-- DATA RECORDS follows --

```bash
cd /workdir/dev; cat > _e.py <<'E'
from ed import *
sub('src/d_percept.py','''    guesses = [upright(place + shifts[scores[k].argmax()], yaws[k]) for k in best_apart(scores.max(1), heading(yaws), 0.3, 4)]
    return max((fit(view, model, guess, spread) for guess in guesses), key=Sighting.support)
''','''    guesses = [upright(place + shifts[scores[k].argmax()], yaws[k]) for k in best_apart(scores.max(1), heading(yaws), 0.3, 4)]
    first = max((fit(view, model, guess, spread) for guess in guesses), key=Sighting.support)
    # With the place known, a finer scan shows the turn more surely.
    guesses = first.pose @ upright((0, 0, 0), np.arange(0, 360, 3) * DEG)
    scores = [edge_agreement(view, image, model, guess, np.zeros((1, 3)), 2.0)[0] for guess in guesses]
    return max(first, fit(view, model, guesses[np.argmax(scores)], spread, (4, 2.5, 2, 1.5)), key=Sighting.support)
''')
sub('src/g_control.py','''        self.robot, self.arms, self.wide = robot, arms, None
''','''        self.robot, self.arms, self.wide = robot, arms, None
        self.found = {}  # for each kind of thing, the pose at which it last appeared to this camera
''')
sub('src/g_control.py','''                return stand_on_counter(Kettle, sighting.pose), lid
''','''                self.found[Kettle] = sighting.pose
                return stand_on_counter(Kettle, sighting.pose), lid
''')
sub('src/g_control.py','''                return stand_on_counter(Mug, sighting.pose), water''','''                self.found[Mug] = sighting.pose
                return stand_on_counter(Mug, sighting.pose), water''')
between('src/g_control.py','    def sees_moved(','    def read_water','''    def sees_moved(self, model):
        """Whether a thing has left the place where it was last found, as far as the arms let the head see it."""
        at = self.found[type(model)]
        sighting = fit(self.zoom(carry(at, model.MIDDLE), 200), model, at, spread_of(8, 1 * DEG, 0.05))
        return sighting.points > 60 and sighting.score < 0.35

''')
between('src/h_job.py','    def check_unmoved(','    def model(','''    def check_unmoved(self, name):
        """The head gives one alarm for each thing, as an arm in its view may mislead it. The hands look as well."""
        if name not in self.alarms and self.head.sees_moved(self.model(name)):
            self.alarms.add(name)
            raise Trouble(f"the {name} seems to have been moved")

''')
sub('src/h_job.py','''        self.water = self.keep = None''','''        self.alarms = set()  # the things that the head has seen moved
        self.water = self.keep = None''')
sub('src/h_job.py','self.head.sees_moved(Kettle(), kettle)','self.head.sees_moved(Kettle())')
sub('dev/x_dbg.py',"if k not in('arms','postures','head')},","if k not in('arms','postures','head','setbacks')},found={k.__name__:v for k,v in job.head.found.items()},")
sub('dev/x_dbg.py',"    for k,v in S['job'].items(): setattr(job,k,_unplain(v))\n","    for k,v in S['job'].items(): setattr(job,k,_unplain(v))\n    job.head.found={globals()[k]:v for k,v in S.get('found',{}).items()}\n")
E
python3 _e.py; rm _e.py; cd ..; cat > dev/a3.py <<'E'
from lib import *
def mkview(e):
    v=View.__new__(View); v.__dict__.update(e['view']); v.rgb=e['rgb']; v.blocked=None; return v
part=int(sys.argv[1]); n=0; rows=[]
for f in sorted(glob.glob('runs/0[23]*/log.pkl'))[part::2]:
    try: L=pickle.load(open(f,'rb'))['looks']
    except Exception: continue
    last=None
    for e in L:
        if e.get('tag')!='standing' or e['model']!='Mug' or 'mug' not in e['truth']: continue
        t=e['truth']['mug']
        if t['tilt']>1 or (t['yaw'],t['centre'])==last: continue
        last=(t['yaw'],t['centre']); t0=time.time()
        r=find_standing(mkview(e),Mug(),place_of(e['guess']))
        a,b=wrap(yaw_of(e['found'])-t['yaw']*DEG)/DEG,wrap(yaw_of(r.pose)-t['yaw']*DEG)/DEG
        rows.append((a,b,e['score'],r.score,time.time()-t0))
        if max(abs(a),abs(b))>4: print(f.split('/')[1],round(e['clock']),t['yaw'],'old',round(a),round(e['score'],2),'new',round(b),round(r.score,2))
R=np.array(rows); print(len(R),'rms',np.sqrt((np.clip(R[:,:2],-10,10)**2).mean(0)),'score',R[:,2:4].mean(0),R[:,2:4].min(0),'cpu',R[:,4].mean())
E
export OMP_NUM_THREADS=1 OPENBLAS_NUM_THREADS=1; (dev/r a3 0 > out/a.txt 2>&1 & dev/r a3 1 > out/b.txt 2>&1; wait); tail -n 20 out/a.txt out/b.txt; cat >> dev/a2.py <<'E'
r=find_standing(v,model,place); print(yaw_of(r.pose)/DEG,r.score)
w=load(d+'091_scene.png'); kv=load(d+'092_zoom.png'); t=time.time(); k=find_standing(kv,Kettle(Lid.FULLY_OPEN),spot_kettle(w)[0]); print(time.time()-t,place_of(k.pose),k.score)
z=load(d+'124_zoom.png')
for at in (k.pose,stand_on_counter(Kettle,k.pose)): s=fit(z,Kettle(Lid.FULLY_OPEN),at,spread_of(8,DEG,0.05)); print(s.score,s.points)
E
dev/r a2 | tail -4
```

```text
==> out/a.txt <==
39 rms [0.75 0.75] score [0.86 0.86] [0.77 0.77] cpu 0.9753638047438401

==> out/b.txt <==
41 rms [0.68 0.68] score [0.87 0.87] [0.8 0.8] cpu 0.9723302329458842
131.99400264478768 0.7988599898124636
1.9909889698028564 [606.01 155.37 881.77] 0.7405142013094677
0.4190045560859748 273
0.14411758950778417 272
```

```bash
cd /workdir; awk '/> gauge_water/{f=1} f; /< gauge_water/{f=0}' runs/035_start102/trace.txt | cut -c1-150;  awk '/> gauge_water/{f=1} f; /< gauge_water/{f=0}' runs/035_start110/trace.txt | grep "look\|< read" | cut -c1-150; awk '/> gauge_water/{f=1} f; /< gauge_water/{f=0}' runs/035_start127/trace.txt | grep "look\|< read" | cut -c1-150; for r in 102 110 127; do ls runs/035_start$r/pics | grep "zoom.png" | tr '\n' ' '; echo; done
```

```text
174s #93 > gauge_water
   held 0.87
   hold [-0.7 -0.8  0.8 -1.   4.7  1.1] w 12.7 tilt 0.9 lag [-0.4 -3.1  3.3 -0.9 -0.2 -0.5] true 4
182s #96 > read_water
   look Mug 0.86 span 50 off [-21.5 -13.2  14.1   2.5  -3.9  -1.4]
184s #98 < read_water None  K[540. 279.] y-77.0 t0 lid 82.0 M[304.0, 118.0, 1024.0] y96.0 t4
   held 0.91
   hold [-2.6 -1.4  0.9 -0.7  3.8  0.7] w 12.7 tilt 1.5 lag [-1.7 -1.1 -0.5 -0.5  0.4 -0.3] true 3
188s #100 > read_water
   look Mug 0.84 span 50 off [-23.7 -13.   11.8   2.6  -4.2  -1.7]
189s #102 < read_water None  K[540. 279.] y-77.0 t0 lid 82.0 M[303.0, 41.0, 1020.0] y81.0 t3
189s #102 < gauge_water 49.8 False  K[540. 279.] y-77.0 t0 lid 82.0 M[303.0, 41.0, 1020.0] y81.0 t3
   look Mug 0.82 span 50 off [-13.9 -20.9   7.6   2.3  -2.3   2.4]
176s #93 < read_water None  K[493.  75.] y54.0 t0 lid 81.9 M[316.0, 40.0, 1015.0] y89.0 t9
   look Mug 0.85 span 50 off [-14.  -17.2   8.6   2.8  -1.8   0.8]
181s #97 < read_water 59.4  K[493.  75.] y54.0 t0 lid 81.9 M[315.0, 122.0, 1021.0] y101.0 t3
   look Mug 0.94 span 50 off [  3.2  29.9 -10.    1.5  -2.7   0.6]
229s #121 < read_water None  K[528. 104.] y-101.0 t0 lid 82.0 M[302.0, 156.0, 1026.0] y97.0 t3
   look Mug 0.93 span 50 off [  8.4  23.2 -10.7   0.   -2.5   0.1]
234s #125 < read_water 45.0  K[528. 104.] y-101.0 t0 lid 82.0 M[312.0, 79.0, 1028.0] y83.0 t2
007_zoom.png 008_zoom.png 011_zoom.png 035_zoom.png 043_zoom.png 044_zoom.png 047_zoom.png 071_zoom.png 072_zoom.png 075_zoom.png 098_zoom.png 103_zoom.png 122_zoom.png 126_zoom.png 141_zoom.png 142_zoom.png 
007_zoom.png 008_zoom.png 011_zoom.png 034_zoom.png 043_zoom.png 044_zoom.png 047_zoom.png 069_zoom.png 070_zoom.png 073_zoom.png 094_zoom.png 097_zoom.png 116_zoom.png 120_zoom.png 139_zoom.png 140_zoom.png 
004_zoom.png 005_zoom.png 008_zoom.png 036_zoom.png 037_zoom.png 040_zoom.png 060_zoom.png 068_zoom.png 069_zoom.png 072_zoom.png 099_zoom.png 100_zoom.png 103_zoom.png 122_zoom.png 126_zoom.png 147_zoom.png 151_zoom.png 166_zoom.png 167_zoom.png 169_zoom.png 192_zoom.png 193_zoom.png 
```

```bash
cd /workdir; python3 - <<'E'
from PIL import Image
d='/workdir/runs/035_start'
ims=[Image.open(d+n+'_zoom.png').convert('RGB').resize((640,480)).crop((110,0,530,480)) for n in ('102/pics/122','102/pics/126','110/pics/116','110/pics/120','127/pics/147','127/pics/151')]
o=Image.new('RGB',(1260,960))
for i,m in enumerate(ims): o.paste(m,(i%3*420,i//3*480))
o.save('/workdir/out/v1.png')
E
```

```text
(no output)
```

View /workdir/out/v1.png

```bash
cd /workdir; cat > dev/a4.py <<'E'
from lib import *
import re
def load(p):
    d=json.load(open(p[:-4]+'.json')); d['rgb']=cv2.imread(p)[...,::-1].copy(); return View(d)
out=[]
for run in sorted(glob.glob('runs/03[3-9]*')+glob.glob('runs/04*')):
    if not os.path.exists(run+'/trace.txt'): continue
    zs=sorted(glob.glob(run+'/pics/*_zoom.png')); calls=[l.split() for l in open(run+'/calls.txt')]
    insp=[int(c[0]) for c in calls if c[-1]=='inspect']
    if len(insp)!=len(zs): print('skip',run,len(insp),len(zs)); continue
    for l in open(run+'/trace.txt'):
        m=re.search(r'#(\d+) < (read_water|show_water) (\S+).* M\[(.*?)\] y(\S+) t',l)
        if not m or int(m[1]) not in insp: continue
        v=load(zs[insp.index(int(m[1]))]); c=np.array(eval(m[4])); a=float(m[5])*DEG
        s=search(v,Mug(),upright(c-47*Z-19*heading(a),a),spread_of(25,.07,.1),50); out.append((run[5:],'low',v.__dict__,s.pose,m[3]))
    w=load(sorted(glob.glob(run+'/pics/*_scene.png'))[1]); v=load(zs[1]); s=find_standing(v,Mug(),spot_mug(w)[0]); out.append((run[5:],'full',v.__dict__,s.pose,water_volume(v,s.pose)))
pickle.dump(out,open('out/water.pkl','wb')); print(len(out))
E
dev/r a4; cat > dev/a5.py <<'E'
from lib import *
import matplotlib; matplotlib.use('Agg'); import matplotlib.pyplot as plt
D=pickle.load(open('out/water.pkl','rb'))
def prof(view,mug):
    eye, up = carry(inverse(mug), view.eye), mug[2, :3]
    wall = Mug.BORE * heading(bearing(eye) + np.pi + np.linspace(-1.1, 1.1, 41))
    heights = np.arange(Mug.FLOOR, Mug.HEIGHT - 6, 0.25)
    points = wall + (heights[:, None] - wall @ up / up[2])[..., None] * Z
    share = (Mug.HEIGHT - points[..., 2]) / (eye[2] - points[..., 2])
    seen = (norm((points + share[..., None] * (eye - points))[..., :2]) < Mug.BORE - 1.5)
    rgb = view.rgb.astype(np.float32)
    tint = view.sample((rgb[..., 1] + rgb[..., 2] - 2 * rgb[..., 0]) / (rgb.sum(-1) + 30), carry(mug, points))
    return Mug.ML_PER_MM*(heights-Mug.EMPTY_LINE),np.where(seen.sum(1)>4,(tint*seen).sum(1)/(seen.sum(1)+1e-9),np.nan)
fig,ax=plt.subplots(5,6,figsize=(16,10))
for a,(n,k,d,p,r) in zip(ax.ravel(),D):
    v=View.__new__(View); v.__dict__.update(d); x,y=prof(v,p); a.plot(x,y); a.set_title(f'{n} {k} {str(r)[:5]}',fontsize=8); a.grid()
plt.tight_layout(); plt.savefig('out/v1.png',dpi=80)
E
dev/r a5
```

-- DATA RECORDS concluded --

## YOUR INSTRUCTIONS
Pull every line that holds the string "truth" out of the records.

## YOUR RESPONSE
        if e.get('tag')!='standing' or e['model']!='Mug' or 'mug' not in e['truth']: continue
        t=e['truth']['mug']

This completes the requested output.